Functional Identification of Master Regulators of Prostate Cancer Metastasis through Crispr/Cas9 Screening

Objective and rationale: New strategies for the treatment of advanced prostate cancer are urgently needed. When the tumor is confined to the prostate, the disease is now essentially curable. However, when it spreads to organs such as bone, liver, or lung, this process, called metastasis, accounts for more than 90% of prostate cancer deaths. Strikingly, however, very little is known about the genes that actually drive this process. We call these genes 'master regulators of metastasis,' and it is our goal to first identify them, and then to evaluate which of them can be blocked to prevent metastatic growth. In this way, my study will provide the rationale for designing new therapeutic drugs against the most deadly aspect of prostate cancer: metastasis.

Career goals, training and mentoring plan: I have a strong desire to pursue a career in prostate cancer research devoted to understanding the most profound aspects of this disease and how this knowledge may be effectively translated to harness new and better therapies that improve patient care. For my postdoctoral training, I have chosen the laboratory led by Cory Abate-Shen, a leader in mouse models of prostate cancer, who has studied this disease for more than 20 years and has ample experience in mentoring postdoctoral students. The laboratory is located at Columbia University Medical Center, one of the top universities in the country, has strong collaborations with other research groups, and is an ideal place for me to obtain the necessary training to launch my career in prostate cancer research. Our laboratory has recently developed two important and cutting-edge tools that will be instrumental for me to carry out this ambitious research proposal. First, the generation of specialized computer programs that enable the identification of the responsible genes of metastasis. Second, a unique mouse model that always produces metastases, something very important since the lack of suitable models with which to study metastasis has been one of the main reasons for its current lack of understanding. With these unique specialized resources of our laboratory, I am finally in a position to experimentally test which of these genes can be inhibited to prevent metastasis from occurring. Moreover, our computational analyses will guarantee that the knowledge gained in mouse models may be applied to human cancer.

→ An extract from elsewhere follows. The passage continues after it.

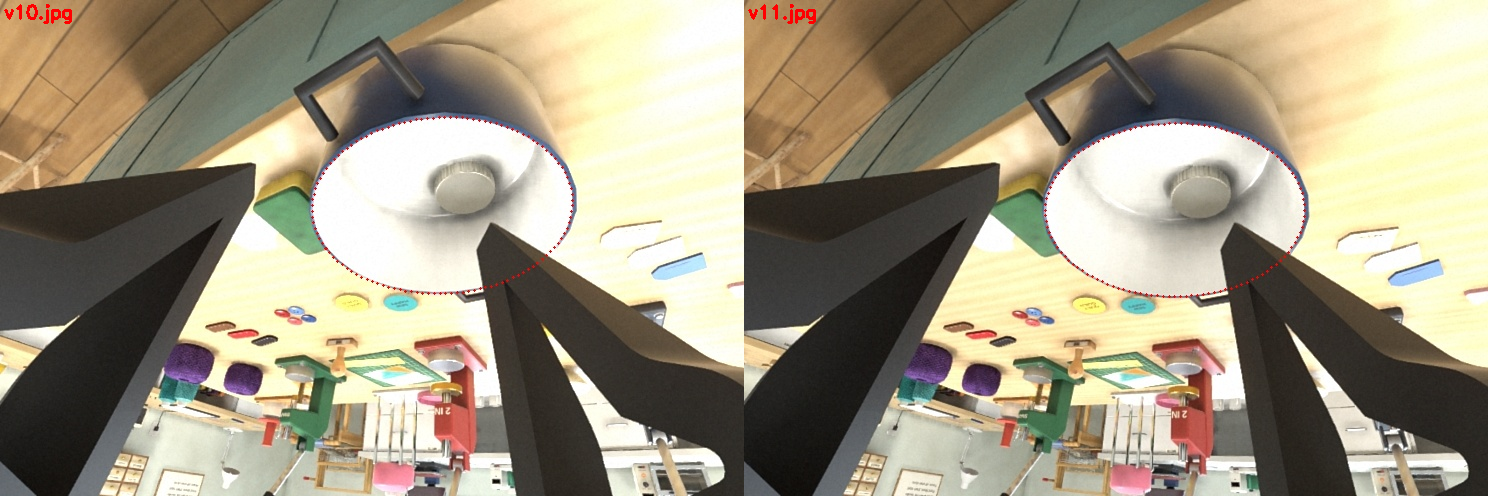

Ultimate applicability: The identified 'master regulators of metastasis' will be excellent candidates for future studies to develop therapeutic strategies against them. This means that our studies will identify against which genes future drugs should be aimed to inhibit metastatic growth. Given that metastasis is the ultimate cause of death from prostate cancer, we expect these studies to contribute towards eradicating this deadly facet of the disease. Patients with aggressive disease that are expected to develop metastasis may benefit from future therapies directed against the genes discovered in this project and be spared from metastatic spread. Targeting some of these genes may also inhibit the growth of already established metastases. We will also study if the expression of these genes in localized tumors may predict the occurrence of metastasis, and in that case, this may lead to earlier identification of aggressive disease.

Contributions to advance prostate cancer research: We expect that specifically targeting the metastatic cascade will provide a fundamentally different therapeutic strategy than that of present-day therapies and therefore provide new tools to combat this deadly disease. We will also contribute to the knowledge of the genes that are responsible for metastasis, as well as the overall understanding of aggressive prostate cancer. Therefore, this project will provide much needed tools to improve therapeutic outcomes in prostate cancer.